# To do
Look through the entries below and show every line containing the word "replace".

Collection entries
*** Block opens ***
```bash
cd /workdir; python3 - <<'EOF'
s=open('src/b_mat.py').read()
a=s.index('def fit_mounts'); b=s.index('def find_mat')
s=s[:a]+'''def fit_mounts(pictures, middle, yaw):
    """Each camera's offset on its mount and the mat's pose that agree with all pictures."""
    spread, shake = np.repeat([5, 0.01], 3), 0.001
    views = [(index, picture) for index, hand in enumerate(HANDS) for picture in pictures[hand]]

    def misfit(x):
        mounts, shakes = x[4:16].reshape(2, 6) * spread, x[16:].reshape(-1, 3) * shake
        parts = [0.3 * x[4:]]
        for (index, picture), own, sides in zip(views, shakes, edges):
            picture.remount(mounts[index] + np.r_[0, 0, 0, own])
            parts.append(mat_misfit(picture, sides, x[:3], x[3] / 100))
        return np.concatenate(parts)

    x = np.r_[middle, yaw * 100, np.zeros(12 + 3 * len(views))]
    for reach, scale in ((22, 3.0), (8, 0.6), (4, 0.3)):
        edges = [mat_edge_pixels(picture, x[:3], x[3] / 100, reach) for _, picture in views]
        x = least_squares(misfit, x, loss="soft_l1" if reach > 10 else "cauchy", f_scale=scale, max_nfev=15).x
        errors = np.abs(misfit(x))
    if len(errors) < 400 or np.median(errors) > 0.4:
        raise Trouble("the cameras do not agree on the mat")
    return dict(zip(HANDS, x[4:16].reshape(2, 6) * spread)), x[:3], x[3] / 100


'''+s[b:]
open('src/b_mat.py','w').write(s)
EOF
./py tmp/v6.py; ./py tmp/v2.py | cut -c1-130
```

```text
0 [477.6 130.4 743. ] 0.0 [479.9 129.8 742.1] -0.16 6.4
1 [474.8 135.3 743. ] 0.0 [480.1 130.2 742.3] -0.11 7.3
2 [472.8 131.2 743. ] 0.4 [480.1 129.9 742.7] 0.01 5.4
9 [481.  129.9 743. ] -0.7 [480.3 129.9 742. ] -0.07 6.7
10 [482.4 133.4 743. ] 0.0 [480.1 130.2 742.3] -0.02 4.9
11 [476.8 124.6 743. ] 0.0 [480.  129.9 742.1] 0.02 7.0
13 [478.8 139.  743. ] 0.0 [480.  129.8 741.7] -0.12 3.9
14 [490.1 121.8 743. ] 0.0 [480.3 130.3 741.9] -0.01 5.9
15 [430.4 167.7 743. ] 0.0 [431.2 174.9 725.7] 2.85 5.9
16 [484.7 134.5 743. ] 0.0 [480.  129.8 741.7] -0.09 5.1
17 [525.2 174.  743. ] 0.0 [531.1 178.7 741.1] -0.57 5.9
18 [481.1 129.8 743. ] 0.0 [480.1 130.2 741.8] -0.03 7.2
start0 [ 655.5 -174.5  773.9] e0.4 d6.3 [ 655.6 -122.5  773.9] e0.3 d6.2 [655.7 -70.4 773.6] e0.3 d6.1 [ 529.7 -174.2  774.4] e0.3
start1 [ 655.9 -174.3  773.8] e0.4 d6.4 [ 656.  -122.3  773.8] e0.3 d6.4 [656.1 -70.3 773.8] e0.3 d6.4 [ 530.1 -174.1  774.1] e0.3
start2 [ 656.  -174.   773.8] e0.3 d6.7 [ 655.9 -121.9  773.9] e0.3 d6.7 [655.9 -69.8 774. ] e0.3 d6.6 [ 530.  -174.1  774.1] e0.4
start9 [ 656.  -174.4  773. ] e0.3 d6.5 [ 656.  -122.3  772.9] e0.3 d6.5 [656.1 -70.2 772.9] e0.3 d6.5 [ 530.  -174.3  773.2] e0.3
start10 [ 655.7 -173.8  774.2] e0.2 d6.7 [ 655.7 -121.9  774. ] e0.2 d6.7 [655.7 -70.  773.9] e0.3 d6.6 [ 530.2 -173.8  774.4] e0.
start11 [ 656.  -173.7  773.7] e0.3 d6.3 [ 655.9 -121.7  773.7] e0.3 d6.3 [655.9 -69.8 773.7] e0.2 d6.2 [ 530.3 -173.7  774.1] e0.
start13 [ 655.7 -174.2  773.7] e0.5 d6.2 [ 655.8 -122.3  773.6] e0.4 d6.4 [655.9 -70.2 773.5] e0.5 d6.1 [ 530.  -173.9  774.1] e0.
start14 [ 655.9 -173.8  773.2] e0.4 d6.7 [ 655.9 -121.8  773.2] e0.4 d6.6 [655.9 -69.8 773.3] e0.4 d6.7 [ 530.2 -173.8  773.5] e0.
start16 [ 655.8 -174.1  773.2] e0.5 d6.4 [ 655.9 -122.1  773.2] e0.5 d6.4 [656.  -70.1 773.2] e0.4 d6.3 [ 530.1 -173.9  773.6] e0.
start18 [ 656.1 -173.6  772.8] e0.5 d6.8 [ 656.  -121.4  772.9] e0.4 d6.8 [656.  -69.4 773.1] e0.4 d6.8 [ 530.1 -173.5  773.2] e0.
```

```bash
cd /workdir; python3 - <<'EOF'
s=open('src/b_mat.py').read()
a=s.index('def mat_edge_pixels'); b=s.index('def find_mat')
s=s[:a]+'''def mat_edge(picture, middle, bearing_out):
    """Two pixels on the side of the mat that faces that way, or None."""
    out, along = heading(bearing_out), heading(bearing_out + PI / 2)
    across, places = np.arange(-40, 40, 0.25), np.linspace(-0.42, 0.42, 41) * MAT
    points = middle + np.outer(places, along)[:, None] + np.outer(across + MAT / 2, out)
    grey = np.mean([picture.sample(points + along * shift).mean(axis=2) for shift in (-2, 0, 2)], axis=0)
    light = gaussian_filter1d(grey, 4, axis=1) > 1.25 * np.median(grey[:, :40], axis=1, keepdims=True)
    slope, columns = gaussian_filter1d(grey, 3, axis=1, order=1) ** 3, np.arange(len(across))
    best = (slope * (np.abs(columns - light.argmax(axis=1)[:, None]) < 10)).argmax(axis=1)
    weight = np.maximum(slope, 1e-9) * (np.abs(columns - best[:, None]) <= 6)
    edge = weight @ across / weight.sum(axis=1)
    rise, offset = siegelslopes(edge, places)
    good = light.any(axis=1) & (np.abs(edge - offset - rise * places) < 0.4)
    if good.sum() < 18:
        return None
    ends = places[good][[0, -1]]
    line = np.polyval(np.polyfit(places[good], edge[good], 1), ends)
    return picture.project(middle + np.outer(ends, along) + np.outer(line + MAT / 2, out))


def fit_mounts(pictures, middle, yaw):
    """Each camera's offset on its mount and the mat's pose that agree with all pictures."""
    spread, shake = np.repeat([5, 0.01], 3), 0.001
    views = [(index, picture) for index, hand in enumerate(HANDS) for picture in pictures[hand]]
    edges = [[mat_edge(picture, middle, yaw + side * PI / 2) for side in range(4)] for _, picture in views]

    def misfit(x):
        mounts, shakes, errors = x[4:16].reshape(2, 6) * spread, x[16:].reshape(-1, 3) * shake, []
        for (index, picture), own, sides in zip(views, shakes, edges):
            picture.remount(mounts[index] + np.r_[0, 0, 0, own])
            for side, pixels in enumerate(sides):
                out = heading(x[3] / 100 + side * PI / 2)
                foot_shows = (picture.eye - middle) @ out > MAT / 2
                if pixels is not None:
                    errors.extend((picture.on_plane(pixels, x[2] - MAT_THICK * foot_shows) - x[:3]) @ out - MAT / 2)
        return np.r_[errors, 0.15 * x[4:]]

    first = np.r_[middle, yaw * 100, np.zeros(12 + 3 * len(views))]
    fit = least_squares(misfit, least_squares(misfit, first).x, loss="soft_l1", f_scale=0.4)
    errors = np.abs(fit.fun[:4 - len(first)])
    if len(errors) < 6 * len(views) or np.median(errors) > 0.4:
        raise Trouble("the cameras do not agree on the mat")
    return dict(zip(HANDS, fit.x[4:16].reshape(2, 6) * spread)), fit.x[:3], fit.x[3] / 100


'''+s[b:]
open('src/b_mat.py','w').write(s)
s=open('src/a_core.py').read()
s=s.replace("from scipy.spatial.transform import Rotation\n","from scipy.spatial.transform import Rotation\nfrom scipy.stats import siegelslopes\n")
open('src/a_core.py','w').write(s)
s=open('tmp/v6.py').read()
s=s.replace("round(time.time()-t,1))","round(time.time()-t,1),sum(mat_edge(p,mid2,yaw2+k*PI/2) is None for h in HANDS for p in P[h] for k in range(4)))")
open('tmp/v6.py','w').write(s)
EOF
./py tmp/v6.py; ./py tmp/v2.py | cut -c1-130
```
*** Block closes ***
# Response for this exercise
s=s.replace("from scipy.spatial.transform import Rotation\n","from scipy.spatial.transform import Rotation\nfrom scipy.stats import siegelslopes\n")
s=s.replace("round(time.time()-t,1))","round(time.time()-t,1),sum(mat_edge(p,mid2,yaw2+k*PI/2) is None for h in HANDS for p in P[h] for k in range(4)))")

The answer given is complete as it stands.